When it comes to revealing cancer signs, pancreatic cancer poses a great challenge, and it is referred to as a silent ailment. Since it typically doesn’t show any apparent signs and symptoms in its early stages. Healthcare providers can’t detect an early pancreatic tumour during a regular physical check-up.
The pancreas is located deep behind the stomach in the upper left abdomen. The gallbladder, liver, and spleen surround the pancreas. Thus, if cancer develops in the pancreas, one may not notice until it’s grown too large. By the time symptoms exhibit, the tumour would have spread beyond the pancreas to other parts of the body.
With other types of cancer like breast or colon cancer, patients undergo routine screenings, including mammograms and colonoscopies, irrespective of whether they are showing any symptoms. But these diagnostic tests are not available for pancreatic cancer. Also, when symptoms do appear, they may be easily confused with other illnesses. Other common health conditions like ulcers and pancreatitis share similar symptoms.
The symptoms of pancreatic cancer are the same for men and women. Having one or more symptoms doesn’t indicate that you have pancreatic cancer, but if you observe any of the below symptoms and especially more than one, then seek immediate medical advice.
Warning Signs of Pancreatic Cancer
The symptoms of pancreatic cancer first appear as jaundice or a yellowing of the skin and whites of the eyes, which is caused due to large amounts of bilirubin enzyme secreted by the liver. Sudden weight loss is also a common warning sign of pancreatic cancer.
Other signs include:
- Dark-coloured urine
- Light-coloured stools
- Itchy skin
- Digestive issues such as abnormal stools, nausea, or vomiting
- Pain in the upper abdomen
- Poor appetite
- Swollen gallbladder
- Blood clots
Symptoms Of Pancreatic Cancer
Though jaundice is not commonly caused by pancreatic cancer, it’s generally one of the first symptoms of pancreatic cancer, and it’s always experienced by pancreatic cancer patients.

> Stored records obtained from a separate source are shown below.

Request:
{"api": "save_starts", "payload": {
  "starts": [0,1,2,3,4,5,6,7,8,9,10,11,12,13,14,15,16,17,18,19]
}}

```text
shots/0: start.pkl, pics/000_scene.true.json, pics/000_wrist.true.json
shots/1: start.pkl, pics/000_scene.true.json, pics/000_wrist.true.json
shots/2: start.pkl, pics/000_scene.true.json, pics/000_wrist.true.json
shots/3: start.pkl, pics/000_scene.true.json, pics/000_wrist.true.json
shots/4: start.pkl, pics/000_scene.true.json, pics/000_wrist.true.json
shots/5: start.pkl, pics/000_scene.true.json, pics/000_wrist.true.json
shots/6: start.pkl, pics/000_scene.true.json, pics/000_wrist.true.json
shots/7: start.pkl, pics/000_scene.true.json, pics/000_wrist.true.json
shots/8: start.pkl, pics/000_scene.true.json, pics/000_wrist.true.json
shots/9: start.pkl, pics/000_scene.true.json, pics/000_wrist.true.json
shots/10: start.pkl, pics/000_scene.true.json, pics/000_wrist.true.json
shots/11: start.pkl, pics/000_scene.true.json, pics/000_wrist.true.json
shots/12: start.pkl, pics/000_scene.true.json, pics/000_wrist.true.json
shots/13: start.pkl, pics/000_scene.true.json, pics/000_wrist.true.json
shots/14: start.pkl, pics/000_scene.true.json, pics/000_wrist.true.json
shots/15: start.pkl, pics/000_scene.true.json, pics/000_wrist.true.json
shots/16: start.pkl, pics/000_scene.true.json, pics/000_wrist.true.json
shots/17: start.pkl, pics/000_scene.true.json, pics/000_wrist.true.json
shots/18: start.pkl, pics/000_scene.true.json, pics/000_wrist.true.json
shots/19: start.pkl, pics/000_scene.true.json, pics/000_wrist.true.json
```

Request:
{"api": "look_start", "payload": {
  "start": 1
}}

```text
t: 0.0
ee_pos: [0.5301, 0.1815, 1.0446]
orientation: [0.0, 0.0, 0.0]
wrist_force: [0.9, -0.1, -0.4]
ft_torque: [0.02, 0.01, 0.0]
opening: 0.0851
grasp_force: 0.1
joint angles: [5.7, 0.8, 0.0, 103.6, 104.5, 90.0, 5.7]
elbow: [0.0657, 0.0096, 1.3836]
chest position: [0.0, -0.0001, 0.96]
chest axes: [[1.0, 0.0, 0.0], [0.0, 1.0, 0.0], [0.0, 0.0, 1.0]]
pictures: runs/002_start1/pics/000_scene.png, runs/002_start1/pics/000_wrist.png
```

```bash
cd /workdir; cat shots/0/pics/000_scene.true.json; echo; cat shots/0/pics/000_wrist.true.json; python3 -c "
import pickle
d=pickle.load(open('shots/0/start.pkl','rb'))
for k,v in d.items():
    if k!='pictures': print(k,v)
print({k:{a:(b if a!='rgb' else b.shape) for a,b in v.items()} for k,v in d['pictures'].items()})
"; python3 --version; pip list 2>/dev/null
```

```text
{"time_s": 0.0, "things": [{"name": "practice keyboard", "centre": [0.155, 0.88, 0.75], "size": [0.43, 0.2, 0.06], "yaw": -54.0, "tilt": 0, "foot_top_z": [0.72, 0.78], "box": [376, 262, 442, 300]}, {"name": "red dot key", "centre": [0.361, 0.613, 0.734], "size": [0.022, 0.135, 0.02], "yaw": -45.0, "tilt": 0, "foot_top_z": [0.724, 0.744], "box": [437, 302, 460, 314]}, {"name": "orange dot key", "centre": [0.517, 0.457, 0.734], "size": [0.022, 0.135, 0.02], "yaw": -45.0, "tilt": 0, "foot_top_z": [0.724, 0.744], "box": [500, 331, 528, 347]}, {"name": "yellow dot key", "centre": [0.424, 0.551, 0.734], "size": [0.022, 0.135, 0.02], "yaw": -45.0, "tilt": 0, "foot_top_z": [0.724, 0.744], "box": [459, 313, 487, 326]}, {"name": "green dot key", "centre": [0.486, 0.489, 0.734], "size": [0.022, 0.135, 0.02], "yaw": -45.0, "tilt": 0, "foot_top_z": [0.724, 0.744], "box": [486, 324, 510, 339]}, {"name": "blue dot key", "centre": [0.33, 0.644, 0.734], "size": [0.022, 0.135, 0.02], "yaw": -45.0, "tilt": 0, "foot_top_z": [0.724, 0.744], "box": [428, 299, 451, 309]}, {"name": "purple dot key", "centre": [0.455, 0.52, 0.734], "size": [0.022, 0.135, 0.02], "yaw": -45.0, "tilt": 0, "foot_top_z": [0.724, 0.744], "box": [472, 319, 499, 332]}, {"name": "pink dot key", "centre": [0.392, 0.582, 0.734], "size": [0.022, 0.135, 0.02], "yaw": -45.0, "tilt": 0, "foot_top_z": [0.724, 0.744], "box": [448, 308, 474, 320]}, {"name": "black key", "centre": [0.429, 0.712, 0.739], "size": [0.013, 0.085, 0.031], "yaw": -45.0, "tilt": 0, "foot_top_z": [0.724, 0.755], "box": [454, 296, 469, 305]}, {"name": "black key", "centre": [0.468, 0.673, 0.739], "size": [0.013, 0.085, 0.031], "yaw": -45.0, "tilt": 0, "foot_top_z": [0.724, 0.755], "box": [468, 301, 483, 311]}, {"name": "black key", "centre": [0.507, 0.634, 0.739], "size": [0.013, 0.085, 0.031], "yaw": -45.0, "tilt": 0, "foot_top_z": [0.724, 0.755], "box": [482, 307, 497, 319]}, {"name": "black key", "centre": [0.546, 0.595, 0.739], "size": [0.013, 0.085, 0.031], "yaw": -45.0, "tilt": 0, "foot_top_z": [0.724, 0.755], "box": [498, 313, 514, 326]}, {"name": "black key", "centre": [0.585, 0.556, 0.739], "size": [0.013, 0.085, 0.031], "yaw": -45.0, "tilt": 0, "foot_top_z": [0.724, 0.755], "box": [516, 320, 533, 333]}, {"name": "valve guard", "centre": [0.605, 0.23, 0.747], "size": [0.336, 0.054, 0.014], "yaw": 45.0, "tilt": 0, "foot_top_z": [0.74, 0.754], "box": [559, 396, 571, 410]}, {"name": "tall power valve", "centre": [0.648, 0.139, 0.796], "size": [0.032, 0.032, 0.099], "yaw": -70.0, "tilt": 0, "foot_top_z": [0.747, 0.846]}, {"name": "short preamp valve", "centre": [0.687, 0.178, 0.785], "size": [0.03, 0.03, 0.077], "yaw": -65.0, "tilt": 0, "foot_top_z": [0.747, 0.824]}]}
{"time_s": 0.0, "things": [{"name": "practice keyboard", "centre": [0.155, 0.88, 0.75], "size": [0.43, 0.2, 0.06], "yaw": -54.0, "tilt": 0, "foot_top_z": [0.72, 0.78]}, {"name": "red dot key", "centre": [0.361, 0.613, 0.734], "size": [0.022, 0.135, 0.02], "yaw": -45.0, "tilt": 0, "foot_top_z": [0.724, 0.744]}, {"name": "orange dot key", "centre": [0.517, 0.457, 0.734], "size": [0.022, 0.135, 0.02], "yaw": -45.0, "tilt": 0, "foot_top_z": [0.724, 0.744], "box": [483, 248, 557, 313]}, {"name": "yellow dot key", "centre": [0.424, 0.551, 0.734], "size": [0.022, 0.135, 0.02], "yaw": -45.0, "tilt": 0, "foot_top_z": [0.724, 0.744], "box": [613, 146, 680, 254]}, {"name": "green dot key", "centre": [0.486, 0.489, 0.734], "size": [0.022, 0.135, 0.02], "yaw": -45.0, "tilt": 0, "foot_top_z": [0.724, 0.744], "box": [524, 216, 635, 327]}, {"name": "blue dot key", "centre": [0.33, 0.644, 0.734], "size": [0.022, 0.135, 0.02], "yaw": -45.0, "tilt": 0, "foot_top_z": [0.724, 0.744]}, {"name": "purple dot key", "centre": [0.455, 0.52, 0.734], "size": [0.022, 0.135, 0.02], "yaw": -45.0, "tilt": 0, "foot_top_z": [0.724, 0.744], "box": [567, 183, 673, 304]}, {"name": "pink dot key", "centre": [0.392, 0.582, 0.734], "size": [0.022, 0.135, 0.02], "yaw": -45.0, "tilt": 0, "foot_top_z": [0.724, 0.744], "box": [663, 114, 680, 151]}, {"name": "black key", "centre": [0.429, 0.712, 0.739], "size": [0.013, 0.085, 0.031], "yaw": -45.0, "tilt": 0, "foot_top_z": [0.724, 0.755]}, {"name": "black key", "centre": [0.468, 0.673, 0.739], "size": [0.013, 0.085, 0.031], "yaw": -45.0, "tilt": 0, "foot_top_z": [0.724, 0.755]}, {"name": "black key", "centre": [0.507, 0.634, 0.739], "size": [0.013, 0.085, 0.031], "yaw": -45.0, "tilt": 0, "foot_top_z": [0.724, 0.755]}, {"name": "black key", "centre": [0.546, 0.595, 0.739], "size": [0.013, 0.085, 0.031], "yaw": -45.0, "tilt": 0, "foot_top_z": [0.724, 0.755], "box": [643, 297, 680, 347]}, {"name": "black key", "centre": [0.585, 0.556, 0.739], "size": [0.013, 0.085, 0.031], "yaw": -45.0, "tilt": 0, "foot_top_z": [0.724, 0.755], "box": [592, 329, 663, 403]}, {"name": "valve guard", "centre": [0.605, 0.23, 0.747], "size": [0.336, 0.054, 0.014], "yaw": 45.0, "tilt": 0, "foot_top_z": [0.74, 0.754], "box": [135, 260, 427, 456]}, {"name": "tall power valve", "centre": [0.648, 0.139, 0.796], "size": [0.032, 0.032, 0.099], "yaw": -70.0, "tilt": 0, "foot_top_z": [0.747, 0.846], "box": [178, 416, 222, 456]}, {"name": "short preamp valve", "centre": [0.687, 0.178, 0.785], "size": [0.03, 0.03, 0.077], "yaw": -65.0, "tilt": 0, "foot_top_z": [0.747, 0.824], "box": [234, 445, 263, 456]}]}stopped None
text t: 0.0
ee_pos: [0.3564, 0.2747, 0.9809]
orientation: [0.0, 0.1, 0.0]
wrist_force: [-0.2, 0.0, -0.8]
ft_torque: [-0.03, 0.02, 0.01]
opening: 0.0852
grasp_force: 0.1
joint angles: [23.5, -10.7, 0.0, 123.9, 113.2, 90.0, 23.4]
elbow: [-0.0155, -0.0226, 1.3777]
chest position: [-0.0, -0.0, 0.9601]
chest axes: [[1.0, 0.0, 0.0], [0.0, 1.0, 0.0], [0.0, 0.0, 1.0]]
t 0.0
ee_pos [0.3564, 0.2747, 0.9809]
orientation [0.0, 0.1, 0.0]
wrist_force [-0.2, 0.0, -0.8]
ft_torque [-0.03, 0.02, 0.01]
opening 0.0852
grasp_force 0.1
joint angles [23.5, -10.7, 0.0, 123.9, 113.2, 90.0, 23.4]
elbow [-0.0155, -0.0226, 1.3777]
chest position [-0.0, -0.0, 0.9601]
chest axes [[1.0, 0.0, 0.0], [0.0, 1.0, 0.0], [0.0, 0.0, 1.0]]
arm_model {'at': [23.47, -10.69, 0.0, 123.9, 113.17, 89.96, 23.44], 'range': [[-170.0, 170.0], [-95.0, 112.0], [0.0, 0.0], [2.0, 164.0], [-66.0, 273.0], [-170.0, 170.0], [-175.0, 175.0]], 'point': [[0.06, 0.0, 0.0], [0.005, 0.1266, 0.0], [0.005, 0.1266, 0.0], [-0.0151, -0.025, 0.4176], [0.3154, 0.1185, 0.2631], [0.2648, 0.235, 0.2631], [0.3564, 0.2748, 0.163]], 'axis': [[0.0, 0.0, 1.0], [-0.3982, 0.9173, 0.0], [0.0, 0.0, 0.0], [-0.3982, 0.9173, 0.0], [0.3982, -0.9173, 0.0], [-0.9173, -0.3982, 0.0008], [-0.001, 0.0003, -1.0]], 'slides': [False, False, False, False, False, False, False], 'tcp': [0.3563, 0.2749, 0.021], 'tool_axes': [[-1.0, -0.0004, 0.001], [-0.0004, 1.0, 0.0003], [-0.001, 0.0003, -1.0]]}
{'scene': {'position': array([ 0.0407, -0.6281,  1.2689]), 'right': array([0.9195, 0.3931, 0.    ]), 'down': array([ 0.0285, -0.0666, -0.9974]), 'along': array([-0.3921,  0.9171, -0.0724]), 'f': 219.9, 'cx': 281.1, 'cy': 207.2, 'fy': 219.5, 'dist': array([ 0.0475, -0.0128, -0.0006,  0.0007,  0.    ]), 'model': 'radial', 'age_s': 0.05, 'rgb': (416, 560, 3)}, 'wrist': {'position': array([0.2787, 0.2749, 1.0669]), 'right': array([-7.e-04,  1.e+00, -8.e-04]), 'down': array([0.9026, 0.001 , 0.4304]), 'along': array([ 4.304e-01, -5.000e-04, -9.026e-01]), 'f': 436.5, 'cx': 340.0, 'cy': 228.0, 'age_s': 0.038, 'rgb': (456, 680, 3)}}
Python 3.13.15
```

The liver produces bile, which contains bilirubin and during the process of digestion, bile travels via the common bile duct into the intestines to help the breakdown of fats, which are then excreted in the stool.
But if the bile duct is blocked due to a tumour that begins in the head of the pancreas, then bilirubin may accumulate causing jaundice. In a few cases, even small cancers may press on the duct, enabling the healthcare provider to find out cancer at an initial stage. However, cancers that originate in the body or tail of the pancreas, don’t start to press on the duct until it had spread via the pancreas and at times to other vital organs- mainly the liver, which also aggravates jaundice.
Abdominal pain is a classical symptom of pancreatic cancer, as any cancerous cells that have grown large begin to be pressing on nearby organs, causing discomfort and pain. Also, the pain radiates to the back, because of spreading to nerves surrounding the pancreas.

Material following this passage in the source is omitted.